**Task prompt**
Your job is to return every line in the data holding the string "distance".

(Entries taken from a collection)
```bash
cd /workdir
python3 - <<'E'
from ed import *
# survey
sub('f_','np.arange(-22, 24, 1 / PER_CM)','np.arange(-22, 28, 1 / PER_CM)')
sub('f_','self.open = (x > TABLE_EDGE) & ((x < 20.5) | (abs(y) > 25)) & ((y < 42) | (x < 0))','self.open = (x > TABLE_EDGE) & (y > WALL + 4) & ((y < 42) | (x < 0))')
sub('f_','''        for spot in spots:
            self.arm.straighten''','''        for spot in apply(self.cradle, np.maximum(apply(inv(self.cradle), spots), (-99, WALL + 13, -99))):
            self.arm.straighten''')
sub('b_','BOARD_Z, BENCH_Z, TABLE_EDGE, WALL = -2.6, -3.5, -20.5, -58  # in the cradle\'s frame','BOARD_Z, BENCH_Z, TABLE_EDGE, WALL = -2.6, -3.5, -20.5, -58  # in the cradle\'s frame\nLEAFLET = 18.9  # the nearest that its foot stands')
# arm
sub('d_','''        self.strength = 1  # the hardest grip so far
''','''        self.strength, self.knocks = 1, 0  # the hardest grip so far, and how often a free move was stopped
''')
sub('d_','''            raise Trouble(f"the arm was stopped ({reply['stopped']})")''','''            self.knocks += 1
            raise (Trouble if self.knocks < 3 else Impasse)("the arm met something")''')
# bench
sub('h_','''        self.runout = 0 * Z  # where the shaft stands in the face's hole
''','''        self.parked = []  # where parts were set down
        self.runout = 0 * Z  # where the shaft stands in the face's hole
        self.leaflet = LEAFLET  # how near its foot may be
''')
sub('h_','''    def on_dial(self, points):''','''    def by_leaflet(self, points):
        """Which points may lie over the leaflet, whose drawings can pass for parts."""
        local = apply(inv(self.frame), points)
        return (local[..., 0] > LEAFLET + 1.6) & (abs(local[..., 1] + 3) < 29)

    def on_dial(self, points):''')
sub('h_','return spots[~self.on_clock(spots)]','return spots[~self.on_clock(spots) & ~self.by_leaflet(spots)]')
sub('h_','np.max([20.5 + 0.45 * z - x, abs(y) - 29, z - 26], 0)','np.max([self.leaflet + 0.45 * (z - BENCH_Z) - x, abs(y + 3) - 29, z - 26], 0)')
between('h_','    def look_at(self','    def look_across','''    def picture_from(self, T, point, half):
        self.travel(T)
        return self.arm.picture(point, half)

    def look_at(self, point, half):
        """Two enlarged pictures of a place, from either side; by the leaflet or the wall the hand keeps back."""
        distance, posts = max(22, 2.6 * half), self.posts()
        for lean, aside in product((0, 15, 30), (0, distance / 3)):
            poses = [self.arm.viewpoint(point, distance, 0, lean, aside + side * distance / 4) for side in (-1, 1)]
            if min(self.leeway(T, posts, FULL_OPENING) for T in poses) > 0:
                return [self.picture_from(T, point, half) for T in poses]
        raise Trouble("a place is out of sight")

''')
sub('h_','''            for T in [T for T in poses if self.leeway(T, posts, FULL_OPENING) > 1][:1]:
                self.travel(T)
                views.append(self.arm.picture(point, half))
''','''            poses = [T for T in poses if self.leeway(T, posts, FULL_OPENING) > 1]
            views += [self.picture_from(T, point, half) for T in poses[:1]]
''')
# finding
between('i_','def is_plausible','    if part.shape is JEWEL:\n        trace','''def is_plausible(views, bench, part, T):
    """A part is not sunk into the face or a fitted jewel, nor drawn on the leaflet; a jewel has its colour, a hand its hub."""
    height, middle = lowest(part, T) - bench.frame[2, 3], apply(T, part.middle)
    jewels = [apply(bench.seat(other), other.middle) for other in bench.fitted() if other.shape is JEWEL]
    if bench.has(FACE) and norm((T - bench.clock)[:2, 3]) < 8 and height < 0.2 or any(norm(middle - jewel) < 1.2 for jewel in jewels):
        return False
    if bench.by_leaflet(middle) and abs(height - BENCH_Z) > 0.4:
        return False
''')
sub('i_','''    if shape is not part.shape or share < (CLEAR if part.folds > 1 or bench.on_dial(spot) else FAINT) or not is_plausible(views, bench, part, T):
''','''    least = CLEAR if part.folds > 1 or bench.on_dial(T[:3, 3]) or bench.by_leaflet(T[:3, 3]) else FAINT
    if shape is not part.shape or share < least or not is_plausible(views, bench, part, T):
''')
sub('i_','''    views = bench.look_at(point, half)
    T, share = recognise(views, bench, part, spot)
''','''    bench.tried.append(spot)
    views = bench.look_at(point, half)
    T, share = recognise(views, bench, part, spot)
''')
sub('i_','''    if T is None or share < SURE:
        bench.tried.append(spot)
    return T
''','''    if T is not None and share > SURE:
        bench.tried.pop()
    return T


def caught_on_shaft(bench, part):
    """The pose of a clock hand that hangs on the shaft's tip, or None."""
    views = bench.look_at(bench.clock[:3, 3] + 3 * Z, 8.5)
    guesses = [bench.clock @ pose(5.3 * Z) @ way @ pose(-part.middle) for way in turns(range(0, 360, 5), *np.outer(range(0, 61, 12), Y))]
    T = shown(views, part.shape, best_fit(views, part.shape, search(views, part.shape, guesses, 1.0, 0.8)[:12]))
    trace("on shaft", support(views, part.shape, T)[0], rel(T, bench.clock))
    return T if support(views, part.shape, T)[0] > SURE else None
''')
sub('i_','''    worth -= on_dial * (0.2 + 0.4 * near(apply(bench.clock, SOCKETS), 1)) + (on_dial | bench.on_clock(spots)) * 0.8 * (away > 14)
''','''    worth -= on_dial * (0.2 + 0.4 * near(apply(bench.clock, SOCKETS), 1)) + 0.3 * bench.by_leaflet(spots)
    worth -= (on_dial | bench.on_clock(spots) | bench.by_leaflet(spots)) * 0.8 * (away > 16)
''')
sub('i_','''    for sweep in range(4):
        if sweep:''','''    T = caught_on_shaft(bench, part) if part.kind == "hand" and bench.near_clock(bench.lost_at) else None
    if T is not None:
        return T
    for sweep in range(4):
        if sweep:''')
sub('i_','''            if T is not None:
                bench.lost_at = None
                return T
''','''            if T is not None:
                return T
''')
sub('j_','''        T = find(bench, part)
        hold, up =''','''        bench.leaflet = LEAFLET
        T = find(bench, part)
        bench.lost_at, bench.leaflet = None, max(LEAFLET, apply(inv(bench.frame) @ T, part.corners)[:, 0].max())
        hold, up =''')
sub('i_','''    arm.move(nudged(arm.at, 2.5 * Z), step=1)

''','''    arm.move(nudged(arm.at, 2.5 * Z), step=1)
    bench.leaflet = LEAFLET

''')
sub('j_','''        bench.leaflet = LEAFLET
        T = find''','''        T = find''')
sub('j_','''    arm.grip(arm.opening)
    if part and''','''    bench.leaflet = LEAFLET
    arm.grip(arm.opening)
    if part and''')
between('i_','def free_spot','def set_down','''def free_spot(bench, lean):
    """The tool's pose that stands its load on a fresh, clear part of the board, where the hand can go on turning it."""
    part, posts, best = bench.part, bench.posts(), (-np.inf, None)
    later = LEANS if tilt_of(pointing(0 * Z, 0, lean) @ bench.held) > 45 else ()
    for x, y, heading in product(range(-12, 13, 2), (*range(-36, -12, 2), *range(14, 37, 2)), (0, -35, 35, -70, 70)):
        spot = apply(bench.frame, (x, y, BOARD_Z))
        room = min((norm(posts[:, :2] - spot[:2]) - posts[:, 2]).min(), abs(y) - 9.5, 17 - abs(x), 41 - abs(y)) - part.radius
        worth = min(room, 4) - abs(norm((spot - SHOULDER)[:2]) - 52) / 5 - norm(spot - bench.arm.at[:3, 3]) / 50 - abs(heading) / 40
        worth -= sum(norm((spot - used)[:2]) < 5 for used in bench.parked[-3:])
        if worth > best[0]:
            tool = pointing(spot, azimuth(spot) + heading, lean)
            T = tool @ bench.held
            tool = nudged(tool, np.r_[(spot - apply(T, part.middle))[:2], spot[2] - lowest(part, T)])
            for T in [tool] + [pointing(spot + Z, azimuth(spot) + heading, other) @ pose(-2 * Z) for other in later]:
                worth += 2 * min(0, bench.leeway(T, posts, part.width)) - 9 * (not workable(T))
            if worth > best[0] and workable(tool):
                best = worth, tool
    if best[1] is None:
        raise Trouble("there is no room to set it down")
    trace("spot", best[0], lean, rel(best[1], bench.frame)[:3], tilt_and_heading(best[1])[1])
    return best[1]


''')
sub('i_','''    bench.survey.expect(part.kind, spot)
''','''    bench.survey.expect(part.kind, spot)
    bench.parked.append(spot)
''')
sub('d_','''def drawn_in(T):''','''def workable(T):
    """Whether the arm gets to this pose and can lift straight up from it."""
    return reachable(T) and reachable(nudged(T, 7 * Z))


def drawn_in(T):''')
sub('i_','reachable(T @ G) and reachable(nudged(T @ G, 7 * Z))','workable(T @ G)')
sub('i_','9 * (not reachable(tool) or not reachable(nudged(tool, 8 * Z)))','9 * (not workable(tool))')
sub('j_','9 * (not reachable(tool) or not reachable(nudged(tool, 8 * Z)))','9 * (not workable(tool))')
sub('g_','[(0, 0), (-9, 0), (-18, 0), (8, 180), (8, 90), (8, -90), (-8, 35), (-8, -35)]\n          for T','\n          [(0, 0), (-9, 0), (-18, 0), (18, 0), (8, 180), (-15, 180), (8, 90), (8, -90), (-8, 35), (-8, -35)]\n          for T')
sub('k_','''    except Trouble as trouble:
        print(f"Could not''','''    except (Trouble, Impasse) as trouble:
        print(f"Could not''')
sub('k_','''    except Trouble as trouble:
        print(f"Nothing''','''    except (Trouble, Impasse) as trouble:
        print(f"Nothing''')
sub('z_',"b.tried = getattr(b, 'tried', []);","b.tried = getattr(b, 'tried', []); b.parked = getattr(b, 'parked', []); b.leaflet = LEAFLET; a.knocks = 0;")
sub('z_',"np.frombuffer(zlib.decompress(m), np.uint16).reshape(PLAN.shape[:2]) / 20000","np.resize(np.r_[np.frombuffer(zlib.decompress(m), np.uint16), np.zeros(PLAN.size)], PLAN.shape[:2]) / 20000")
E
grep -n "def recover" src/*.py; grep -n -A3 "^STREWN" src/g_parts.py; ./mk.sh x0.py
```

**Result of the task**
        distance, posts = max(22, 2.6 * half), self.posts()
        for lean, aside in product((0, 15, 30), (0, distance / 3)):
            poses = [self.arm.viewpoint(point, distance, 0, lean, aside + side * distance / 4) for side in (-1, 1)]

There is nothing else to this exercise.